The code for our solution is in Listing 5-1.
n = int(input())
❶ positions = []
❷ for i in range(n):
❸ positions.append(int(input()))
❹ positions.sort()
❺ left = (positions[1] - positions[0]) / 2
right = (positions[2] - positions[1]) / 2
min_size = left + right
❻ for i in range(2, n - 1):
left = (positions[i] - positions[i - 1]) / 2
right = (positions[i + 1] - positions[i]) / 2
size = left + right
❼ if size < min_size:
min_size = size
print(min_size)
Listing 5-1: Solving Village Neighborhood
We begin by reading n, the number of villages, from the input. We also set positions to refer to an empty list ❶.
Each iteration of the first range for loop ❷ is responsible for reading one village position and appending it to the positions list. It does that by using input to read the next village position, int to convert it to an integer, and the list method append to append that integer to the list ❸. That one line ❸ is equivalent to these three separate lines:
position = input()
position = int(position)
positions.append(position)
Having read the village positions, we next sort them in increasing order ❹. We then find the size of the neighborhood of the village at index 1, storing it using min_size ❺.
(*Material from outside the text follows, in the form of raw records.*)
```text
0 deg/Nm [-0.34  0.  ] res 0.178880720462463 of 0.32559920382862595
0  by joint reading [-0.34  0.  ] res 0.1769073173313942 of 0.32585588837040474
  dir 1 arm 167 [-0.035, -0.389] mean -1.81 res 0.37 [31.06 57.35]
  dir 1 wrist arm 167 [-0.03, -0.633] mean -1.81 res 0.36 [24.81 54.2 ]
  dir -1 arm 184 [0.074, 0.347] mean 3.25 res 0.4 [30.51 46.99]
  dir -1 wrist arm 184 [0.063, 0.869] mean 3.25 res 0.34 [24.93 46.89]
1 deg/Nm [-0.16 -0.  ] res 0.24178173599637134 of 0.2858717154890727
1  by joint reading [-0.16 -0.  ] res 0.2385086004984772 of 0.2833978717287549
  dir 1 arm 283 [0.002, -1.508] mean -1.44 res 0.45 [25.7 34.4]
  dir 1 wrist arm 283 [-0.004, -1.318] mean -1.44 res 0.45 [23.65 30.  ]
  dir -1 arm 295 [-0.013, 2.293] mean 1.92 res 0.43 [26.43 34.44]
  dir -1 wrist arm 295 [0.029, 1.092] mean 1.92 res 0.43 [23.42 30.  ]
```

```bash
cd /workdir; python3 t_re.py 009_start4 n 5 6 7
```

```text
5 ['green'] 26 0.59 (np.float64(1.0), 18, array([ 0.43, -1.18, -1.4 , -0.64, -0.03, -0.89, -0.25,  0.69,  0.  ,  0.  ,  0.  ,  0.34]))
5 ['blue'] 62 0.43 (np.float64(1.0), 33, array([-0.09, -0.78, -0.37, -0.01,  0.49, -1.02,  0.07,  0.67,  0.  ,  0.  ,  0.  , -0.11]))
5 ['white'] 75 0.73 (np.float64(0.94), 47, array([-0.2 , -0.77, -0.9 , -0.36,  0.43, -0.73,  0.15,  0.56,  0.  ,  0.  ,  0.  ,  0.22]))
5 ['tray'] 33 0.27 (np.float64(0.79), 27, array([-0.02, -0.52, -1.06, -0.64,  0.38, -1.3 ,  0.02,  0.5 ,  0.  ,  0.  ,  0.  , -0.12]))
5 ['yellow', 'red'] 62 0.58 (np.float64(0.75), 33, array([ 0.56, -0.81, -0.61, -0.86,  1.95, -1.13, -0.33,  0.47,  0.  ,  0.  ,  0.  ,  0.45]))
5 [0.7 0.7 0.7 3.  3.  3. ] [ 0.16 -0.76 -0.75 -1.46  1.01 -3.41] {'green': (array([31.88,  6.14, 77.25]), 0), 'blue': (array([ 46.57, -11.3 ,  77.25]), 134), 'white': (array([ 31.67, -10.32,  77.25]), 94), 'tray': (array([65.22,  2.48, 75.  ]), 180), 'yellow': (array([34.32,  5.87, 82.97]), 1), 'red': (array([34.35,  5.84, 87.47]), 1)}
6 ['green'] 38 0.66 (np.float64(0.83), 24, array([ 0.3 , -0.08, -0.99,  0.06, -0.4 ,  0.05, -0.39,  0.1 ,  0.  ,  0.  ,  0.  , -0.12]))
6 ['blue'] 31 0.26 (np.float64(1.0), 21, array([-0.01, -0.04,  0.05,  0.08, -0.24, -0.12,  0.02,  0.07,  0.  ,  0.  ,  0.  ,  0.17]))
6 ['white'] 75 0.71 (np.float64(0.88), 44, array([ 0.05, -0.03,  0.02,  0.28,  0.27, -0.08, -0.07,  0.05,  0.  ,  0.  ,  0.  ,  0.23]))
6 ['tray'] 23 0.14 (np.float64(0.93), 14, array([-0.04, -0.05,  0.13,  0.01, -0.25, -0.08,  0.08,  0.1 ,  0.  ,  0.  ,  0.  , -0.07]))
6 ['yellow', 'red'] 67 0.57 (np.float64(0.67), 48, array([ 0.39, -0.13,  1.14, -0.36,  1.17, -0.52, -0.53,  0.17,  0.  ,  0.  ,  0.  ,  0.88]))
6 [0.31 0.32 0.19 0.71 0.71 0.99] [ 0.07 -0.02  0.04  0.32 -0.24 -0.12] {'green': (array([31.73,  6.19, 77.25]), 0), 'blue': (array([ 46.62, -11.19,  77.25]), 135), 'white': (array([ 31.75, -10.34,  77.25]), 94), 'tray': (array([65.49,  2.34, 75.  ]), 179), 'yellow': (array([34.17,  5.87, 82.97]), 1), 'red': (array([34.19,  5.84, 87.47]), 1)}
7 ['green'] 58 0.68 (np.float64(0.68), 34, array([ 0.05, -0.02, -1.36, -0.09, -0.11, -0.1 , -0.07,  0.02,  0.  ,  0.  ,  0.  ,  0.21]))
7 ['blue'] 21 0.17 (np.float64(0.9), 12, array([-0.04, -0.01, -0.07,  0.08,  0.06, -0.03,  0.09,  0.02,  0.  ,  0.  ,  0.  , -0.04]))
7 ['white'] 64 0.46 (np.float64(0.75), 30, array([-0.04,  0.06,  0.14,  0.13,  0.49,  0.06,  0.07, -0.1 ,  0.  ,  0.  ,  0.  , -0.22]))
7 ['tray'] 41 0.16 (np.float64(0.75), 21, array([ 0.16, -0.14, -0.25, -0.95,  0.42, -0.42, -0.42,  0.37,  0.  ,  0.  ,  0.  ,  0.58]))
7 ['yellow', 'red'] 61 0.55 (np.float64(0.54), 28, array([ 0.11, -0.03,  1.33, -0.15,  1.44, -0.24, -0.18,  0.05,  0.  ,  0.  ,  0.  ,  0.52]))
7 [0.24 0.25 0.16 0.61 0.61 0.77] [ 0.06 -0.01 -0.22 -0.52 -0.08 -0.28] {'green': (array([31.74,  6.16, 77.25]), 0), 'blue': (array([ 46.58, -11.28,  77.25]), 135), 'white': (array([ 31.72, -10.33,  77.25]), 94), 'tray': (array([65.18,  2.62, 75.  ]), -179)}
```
Next, in a second loop, we loop through each of the other villages whose neighborhood sizes we need to compute ❻. Those villages start at index 2 and end at index n - 2. (We don’t want to consider the village at index n - 1, because that’s the rightmost village.) We therefore use range with a first argument of 2 (thus starting at 2) and a second argument of n - 1 (thus ending at n - 2).
Inside the loop, we calculate the size of the current village’s neighborhood, exactly as we did for the first village. The size of the smallest neighborhood that we’ve found so far is referred to by min_size. Is the current village’s neighborhood smaller than our smallest so far? To answer that, we use an if statement ❼. If this village’s neighborhood is smaller than min_size, we update min_size to the size of this neighborhood. If this village’s neighborhood isn’t smaller than min_size, then we do nothing, because this village doesn’t change the size of the smallest neighborhood.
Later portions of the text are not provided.